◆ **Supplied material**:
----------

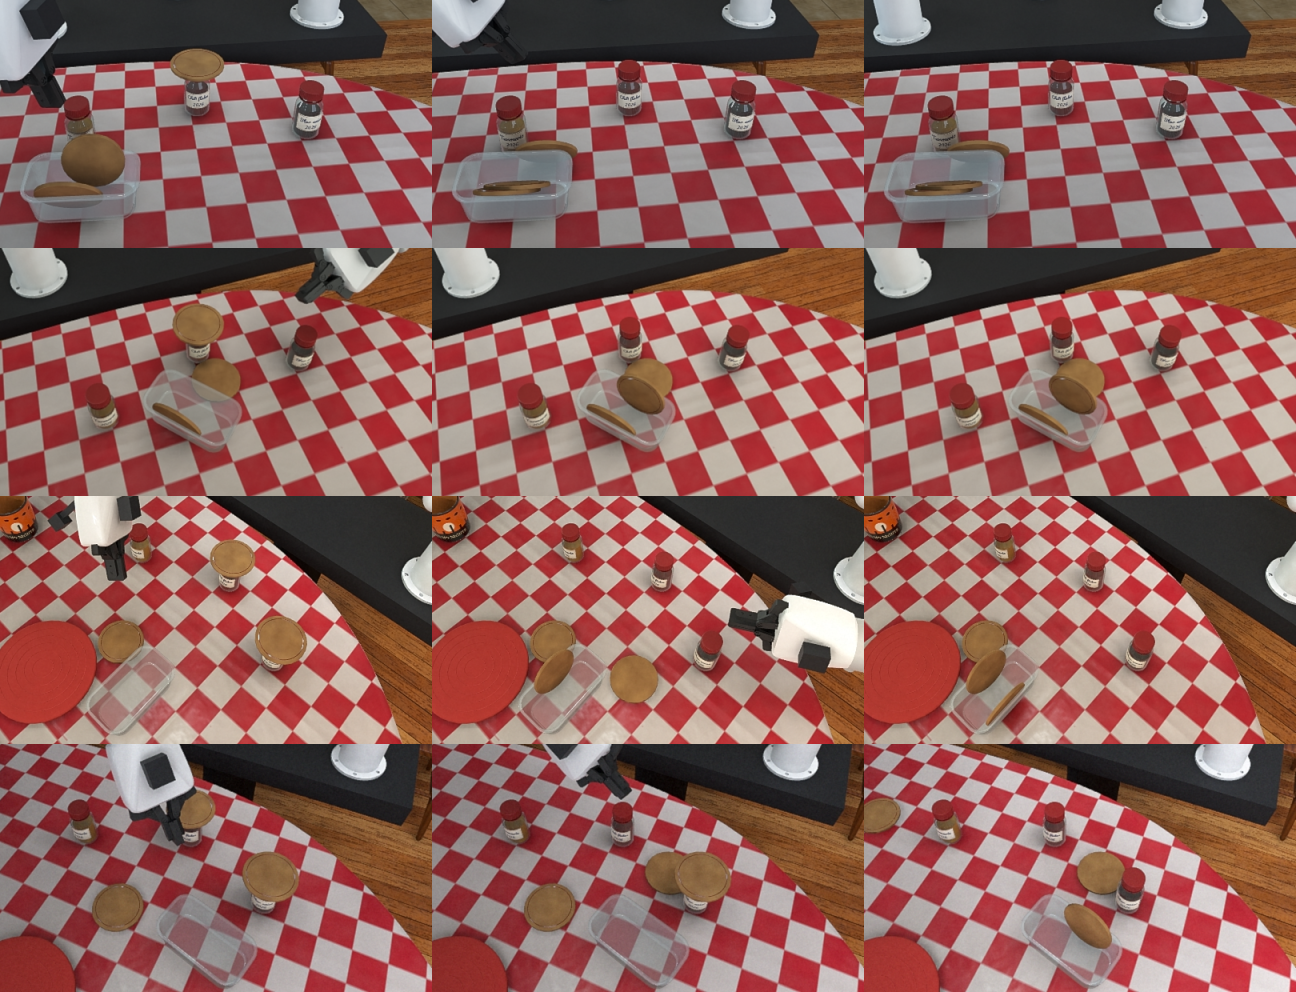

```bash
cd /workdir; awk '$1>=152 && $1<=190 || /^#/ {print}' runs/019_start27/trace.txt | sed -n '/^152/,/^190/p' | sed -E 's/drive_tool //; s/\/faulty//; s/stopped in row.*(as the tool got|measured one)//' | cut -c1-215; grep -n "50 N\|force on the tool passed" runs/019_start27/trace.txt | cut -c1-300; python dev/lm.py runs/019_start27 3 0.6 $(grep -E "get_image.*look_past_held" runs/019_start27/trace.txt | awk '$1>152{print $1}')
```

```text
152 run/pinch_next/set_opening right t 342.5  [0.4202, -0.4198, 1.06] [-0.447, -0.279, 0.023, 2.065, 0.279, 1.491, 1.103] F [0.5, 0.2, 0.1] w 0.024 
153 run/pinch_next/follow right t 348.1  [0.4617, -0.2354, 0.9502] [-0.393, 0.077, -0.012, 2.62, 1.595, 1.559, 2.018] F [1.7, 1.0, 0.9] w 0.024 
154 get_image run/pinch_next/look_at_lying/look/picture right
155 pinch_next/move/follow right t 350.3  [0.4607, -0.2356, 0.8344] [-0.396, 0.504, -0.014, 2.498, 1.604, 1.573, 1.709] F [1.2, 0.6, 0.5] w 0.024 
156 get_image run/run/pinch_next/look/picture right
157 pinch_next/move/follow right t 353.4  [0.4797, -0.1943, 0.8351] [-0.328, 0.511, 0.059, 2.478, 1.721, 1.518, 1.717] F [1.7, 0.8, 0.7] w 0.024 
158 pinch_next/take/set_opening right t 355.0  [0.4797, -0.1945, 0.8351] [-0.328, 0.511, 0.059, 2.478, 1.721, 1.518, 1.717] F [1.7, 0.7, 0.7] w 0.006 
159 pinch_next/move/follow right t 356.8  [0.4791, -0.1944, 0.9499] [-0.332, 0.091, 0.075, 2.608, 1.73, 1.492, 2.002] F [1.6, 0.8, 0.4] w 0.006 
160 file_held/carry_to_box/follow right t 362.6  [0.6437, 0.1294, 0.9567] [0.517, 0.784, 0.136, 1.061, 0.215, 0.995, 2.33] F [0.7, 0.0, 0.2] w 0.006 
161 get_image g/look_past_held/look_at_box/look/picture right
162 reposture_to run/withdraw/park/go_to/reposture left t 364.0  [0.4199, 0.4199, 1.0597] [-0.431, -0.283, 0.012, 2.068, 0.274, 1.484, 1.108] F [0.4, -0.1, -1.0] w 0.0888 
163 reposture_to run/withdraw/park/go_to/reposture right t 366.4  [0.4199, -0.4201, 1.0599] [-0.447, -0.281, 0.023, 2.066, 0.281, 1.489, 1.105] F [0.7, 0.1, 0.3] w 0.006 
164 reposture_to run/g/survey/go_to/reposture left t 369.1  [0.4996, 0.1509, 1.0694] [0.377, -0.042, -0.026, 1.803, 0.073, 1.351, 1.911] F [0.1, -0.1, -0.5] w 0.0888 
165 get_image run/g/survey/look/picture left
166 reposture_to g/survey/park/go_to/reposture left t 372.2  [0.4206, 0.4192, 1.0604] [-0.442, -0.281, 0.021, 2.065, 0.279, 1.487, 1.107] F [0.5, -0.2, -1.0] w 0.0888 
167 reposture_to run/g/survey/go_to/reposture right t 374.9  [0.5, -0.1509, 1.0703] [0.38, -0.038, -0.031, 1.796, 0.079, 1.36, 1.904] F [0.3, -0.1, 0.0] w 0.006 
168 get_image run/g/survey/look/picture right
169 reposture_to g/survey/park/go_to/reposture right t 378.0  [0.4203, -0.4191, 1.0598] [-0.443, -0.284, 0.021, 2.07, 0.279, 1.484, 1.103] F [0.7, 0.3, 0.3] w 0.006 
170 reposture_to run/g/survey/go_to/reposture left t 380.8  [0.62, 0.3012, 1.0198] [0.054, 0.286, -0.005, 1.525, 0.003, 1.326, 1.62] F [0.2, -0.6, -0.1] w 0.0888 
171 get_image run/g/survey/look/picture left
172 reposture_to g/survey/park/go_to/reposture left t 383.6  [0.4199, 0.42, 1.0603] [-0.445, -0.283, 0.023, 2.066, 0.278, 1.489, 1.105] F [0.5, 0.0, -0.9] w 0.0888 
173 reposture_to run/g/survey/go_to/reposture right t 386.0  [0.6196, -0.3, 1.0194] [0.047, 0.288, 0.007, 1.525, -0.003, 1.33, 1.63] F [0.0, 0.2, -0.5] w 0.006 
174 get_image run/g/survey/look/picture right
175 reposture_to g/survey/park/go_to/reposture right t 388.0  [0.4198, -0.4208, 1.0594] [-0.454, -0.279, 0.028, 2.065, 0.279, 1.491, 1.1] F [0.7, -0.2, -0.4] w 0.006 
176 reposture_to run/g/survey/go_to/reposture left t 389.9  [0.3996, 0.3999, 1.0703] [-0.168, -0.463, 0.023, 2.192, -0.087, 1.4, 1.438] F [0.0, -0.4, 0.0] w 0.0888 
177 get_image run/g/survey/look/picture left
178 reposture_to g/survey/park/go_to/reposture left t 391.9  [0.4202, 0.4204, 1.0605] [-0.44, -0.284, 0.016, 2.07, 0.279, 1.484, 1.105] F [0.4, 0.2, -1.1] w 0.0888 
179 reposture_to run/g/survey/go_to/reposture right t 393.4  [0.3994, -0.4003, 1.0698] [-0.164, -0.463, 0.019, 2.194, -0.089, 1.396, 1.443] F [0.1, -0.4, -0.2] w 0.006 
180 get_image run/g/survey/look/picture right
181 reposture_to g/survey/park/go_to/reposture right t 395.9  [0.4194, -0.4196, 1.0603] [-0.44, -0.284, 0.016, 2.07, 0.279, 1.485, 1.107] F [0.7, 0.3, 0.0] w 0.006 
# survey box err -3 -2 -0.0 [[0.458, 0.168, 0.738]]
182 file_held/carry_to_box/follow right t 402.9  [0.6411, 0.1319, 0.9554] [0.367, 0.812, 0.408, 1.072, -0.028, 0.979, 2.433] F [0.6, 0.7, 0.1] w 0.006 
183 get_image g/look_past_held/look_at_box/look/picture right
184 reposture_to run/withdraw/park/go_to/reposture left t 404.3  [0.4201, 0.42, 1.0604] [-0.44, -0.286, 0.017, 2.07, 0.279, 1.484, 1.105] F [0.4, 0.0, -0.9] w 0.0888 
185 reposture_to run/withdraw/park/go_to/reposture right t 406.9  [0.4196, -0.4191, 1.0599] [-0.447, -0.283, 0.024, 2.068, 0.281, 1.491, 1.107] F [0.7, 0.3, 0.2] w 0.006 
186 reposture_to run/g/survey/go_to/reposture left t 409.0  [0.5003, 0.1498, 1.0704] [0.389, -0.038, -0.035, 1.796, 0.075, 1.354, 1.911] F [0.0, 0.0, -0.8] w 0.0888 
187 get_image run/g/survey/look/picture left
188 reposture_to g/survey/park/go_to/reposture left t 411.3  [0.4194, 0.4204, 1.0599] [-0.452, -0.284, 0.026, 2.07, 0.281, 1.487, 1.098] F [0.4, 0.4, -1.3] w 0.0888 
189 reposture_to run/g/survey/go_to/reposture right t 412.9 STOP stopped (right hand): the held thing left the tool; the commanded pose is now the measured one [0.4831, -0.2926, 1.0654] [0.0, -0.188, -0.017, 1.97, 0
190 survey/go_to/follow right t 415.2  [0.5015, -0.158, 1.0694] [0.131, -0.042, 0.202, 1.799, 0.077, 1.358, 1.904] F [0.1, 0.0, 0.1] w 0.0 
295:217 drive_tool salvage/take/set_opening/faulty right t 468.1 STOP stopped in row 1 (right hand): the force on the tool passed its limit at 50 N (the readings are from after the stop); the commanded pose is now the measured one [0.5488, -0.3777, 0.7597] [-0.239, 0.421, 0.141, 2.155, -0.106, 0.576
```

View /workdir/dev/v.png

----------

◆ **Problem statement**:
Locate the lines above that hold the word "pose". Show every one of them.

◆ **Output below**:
189 reposture_to run/g/survey/go_to/reposture right t 412.9 STOP stopped (right hand): the held thing left the tool; the commanded pose is now the measured one [0.4831, -0.2926, 1.0654] [0.0, -0.188, -0.017, 1.97, 0
295:217 drive_tool salvage/take/set_opening/faulty right t 468.1 STOP stopped in row 1 (right hand): the force on the tool passed its limit at 50 N (the readings are from after the stop); the commanded pose is now the measured one [0.5488, -0.3777, 0.7597] [-0.239, 0.421, 0.141, 2.155, -0.106, 0.576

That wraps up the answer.